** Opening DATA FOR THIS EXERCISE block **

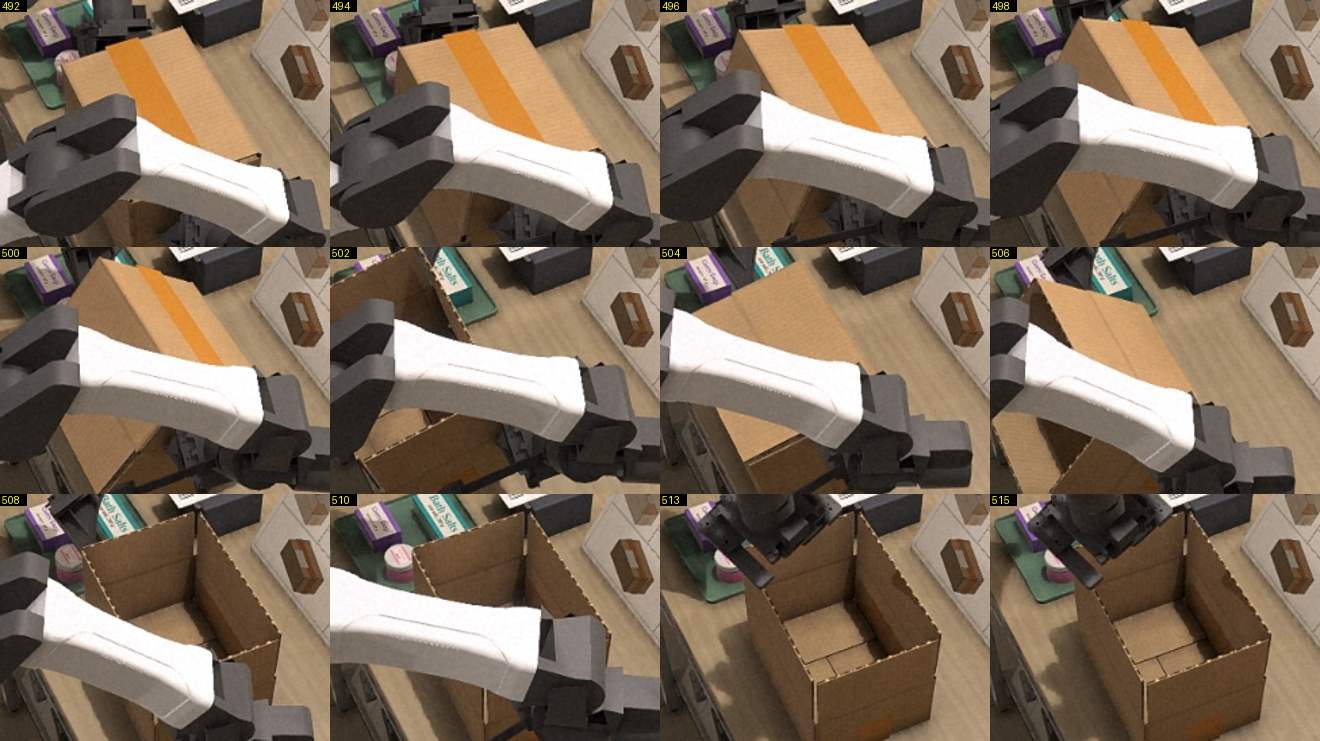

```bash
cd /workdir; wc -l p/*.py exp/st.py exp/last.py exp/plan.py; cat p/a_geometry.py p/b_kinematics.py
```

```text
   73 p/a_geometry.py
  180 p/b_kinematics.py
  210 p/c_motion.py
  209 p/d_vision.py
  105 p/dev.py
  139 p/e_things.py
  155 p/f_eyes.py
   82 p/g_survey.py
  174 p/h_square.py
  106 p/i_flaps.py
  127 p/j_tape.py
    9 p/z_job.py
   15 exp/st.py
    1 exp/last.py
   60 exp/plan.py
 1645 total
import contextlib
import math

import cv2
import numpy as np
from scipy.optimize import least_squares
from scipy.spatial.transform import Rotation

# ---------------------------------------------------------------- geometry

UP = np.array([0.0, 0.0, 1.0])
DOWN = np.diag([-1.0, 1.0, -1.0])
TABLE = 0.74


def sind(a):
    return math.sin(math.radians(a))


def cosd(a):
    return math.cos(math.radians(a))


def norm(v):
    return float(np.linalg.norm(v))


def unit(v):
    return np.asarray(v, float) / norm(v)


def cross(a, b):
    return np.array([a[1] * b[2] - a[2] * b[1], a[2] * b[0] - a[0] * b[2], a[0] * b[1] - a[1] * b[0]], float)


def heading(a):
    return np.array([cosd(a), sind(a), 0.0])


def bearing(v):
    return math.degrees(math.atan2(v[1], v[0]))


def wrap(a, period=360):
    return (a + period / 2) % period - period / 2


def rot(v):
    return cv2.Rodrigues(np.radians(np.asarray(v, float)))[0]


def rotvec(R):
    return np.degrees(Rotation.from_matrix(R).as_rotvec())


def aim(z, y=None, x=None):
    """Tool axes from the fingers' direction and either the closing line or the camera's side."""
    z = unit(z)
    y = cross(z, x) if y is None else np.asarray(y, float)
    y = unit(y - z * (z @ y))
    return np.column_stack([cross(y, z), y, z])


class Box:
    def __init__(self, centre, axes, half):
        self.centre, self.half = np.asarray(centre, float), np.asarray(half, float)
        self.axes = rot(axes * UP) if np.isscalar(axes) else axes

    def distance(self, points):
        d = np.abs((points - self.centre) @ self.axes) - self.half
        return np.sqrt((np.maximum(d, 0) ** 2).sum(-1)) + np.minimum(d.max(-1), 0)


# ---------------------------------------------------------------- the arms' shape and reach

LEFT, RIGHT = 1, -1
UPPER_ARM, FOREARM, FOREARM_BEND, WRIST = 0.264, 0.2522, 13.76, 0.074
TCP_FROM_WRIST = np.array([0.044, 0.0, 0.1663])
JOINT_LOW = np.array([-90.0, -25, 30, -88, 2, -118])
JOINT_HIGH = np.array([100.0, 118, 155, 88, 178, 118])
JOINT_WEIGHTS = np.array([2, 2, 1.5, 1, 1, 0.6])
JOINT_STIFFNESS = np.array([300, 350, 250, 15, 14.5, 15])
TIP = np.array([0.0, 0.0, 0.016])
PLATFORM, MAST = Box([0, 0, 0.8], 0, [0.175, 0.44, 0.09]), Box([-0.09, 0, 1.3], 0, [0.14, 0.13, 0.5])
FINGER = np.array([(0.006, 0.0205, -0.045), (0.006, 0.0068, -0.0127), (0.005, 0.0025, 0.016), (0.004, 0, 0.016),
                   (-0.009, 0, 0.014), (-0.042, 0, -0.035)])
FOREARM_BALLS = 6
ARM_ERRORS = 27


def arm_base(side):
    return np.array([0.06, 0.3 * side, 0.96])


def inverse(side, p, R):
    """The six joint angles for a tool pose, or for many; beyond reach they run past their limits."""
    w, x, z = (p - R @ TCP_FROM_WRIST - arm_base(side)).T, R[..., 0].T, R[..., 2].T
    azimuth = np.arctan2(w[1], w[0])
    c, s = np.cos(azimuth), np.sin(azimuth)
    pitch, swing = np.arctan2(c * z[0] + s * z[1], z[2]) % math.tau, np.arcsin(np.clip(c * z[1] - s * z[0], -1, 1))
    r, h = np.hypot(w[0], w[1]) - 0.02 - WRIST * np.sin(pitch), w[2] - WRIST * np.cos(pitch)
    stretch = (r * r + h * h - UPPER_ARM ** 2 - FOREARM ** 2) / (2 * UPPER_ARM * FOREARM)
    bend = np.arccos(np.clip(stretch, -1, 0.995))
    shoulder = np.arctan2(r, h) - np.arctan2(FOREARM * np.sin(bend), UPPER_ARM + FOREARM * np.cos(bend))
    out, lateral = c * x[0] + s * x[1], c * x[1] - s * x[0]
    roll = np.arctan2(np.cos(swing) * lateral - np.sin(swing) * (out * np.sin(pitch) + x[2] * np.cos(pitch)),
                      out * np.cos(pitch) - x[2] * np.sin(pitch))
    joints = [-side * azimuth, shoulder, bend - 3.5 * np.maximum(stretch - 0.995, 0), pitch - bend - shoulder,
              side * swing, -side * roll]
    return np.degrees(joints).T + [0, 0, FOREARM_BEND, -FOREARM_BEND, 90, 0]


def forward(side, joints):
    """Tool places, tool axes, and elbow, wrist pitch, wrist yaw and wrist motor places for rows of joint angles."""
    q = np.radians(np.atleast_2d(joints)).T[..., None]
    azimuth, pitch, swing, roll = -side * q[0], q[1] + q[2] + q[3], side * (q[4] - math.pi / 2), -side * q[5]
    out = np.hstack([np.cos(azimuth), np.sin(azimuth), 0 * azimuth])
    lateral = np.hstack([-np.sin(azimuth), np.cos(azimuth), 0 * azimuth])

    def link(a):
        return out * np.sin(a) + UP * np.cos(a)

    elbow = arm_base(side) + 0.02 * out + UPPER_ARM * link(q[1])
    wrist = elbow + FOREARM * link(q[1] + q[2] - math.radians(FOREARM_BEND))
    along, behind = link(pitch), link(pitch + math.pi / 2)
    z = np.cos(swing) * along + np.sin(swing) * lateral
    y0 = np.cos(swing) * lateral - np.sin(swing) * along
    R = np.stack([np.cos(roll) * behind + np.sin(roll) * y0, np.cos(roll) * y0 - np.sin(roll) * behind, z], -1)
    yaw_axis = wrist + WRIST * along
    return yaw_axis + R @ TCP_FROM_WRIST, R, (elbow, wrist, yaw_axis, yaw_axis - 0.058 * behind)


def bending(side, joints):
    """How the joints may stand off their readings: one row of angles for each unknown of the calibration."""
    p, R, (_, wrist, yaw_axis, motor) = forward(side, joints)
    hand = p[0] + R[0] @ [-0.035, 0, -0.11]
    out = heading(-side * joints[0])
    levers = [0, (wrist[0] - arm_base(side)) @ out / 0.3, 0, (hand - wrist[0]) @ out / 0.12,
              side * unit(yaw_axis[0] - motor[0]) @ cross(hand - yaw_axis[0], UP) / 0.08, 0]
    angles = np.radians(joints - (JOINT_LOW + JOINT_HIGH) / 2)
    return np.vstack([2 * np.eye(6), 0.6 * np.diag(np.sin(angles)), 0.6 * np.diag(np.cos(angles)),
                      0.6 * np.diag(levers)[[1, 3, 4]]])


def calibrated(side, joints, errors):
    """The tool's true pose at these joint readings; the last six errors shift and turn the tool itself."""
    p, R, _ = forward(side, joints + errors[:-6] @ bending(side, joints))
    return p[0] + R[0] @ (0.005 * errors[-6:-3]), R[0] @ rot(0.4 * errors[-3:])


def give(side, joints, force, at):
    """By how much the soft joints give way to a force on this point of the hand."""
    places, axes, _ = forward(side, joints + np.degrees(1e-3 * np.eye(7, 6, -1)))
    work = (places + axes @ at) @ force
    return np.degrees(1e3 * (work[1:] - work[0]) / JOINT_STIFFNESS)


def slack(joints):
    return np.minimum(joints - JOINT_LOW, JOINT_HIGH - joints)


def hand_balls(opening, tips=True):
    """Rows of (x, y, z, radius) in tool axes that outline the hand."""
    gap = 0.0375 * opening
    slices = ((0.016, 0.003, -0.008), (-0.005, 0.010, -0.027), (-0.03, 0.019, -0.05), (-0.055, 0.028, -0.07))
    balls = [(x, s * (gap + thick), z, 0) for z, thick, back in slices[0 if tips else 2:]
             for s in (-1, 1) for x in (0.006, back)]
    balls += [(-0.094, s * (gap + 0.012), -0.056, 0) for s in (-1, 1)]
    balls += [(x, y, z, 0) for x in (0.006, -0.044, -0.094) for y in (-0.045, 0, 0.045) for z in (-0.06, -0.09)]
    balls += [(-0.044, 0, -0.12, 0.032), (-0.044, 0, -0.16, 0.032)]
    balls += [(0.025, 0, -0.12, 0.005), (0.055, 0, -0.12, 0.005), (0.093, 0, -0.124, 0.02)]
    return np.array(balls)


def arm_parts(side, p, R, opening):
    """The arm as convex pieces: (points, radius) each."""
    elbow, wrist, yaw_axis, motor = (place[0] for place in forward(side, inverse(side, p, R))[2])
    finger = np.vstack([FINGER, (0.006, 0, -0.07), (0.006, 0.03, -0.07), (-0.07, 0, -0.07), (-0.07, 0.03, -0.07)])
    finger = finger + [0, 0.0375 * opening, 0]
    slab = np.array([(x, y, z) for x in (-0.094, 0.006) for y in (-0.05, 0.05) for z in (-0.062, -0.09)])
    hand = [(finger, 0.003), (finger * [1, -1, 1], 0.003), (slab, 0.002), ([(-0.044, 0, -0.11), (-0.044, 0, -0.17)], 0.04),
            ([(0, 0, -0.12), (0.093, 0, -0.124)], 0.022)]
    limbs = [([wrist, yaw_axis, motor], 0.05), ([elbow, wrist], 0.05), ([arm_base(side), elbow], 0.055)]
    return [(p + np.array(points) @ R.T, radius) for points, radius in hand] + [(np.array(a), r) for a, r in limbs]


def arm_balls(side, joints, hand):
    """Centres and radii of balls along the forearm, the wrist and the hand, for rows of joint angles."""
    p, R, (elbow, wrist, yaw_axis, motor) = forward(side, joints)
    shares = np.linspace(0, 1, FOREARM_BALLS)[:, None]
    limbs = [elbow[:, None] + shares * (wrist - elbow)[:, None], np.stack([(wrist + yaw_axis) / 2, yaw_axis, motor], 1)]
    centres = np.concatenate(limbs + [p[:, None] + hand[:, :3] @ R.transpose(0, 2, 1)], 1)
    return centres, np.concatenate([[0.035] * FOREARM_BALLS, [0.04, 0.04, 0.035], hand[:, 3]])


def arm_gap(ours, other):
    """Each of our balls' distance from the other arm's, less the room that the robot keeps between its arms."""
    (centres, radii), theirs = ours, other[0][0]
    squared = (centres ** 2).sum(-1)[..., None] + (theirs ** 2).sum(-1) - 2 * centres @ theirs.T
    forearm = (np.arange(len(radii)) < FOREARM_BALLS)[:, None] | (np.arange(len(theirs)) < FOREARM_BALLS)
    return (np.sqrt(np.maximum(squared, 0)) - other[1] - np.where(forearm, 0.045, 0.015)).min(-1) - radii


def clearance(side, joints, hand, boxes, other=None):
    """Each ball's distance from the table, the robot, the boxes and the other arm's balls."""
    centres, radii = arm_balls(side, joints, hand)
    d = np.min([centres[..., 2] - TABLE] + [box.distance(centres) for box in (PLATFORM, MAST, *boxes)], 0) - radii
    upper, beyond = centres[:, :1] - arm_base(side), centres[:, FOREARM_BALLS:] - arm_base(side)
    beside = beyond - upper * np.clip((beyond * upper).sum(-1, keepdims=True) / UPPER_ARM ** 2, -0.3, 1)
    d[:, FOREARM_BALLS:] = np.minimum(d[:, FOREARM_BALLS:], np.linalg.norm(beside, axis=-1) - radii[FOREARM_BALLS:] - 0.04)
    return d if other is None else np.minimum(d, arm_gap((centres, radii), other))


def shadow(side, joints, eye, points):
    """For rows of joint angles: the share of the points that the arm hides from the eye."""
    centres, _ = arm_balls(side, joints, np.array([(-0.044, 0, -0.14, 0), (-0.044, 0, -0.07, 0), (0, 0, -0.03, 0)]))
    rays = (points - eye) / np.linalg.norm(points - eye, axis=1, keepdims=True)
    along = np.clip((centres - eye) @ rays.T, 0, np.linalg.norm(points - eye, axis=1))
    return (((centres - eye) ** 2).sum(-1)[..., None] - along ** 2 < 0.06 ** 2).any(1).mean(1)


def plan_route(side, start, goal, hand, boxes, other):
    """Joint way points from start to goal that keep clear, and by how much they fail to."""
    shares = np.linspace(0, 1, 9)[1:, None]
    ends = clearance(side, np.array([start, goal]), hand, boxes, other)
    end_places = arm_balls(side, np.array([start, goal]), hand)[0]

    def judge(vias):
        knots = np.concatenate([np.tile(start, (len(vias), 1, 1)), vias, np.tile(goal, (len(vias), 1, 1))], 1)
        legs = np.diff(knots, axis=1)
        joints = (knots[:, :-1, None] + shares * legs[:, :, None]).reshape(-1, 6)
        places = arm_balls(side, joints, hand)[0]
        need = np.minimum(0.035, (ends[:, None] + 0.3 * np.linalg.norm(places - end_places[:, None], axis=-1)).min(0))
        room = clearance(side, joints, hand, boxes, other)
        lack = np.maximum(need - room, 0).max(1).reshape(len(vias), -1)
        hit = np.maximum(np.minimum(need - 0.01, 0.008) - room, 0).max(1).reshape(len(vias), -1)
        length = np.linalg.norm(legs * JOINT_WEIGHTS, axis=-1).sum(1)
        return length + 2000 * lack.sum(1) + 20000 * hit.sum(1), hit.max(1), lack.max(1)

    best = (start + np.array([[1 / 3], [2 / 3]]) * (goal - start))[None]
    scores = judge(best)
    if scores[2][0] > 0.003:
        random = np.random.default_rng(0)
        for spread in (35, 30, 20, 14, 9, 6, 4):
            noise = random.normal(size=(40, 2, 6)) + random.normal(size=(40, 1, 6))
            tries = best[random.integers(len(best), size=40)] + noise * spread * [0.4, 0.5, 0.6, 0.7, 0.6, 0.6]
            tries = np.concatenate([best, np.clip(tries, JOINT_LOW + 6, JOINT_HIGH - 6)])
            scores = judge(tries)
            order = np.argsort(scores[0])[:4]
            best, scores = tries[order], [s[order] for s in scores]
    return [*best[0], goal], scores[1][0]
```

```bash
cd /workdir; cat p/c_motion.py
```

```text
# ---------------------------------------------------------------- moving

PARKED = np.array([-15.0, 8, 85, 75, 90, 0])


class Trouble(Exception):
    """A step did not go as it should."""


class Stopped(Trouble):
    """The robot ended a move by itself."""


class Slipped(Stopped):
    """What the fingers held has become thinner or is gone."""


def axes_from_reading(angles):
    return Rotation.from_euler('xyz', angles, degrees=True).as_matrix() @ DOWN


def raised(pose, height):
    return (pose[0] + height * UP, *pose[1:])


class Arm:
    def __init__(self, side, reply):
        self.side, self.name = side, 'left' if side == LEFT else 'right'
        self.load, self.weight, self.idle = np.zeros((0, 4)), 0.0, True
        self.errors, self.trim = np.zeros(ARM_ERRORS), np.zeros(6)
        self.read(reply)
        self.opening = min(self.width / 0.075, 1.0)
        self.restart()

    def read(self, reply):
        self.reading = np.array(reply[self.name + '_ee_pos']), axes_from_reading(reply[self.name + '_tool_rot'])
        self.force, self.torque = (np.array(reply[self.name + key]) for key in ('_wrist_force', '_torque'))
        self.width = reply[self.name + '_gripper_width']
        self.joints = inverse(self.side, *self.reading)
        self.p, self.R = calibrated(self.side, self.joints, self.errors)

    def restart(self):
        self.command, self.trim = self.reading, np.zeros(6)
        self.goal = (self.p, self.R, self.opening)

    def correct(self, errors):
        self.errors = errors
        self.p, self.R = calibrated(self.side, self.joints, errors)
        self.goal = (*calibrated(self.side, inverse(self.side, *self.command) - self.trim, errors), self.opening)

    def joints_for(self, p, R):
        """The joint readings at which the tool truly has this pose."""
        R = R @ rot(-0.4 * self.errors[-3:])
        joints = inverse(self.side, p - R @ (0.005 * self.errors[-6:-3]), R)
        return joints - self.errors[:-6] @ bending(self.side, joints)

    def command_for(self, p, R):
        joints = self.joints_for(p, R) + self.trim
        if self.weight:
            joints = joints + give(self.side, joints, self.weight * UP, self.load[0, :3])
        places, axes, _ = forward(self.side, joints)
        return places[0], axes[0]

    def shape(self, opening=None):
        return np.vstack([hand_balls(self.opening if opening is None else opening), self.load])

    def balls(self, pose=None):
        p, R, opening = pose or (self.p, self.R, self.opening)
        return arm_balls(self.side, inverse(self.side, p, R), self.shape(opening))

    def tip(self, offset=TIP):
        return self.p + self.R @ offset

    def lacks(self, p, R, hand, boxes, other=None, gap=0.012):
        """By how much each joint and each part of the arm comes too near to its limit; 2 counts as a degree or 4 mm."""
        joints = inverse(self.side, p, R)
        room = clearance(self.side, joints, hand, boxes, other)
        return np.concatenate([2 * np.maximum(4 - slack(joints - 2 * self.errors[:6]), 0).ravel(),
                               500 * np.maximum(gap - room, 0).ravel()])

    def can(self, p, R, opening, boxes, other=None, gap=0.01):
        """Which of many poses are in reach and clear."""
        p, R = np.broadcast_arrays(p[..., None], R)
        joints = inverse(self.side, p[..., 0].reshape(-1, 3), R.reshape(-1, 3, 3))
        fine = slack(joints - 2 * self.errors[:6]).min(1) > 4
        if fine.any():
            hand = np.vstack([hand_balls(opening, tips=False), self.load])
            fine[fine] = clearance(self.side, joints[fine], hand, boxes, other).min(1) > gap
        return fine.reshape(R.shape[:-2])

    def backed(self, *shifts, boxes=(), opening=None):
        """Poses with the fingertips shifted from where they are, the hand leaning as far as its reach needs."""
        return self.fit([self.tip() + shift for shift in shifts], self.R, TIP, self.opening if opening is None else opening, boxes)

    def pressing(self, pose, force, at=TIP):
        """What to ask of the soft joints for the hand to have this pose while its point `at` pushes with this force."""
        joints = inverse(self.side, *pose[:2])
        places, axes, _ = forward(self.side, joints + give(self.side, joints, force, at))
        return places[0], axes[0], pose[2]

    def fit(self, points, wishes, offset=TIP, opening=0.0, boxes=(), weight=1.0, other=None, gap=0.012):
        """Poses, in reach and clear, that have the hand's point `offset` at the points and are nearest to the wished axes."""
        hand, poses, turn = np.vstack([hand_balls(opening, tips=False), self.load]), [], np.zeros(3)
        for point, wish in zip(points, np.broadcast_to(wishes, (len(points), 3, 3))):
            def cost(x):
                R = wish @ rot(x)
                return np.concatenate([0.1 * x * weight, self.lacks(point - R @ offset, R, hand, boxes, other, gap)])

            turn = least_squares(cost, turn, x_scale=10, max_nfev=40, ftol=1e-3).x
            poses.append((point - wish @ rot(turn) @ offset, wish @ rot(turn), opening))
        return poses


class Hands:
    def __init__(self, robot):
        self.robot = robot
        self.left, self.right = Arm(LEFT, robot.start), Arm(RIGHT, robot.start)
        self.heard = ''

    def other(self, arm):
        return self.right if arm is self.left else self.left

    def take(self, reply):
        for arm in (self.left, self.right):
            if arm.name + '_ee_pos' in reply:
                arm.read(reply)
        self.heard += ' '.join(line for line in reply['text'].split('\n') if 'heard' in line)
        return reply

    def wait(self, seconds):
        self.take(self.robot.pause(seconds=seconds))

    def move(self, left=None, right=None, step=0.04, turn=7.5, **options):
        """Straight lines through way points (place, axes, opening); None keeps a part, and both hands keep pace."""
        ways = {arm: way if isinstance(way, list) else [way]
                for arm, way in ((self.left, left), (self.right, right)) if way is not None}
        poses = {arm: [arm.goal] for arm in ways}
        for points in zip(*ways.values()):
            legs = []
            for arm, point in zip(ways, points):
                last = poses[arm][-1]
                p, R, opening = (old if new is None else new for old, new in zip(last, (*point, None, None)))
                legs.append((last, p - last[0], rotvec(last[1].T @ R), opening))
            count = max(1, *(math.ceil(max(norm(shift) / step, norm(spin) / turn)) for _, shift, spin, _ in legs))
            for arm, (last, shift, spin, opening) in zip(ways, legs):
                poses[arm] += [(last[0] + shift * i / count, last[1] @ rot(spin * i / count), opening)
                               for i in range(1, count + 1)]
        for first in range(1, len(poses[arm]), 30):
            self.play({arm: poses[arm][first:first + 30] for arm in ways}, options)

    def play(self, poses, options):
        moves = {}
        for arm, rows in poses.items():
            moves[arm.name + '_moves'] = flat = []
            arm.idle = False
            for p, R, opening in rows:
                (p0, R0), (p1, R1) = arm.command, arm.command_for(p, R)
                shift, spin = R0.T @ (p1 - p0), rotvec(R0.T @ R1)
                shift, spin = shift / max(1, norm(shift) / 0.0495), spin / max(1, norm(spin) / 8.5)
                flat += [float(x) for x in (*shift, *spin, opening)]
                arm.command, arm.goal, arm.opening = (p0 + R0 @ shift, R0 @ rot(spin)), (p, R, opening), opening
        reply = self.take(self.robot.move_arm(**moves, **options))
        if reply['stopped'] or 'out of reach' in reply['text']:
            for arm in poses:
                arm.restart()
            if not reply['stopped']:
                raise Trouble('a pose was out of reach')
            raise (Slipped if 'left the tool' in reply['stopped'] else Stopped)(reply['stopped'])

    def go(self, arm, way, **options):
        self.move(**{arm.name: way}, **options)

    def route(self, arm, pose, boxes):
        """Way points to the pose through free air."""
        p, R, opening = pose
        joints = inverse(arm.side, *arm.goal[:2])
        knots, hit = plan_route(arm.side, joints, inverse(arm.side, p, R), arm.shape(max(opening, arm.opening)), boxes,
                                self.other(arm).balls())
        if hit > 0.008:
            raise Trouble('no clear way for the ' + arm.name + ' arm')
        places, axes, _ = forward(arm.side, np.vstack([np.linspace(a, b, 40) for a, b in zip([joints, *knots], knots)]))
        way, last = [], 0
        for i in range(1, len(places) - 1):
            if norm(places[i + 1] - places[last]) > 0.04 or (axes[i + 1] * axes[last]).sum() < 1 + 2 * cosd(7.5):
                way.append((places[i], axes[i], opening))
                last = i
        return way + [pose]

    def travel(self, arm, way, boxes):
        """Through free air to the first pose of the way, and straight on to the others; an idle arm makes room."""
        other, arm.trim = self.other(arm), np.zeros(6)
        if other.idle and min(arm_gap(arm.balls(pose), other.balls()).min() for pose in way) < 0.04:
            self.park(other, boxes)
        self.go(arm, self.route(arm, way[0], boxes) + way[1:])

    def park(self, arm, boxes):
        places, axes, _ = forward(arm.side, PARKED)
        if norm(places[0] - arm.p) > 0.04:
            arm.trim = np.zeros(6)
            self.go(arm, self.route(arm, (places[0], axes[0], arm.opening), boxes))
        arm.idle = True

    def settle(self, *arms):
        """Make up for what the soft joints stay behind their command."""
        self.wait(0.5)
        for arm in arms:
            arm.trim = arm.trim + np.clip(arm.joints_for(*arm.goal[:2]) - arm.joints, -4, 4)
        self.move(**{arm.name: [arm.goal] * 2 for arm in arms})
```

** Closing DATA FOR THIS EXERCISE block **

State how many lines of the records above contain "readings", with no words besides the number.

3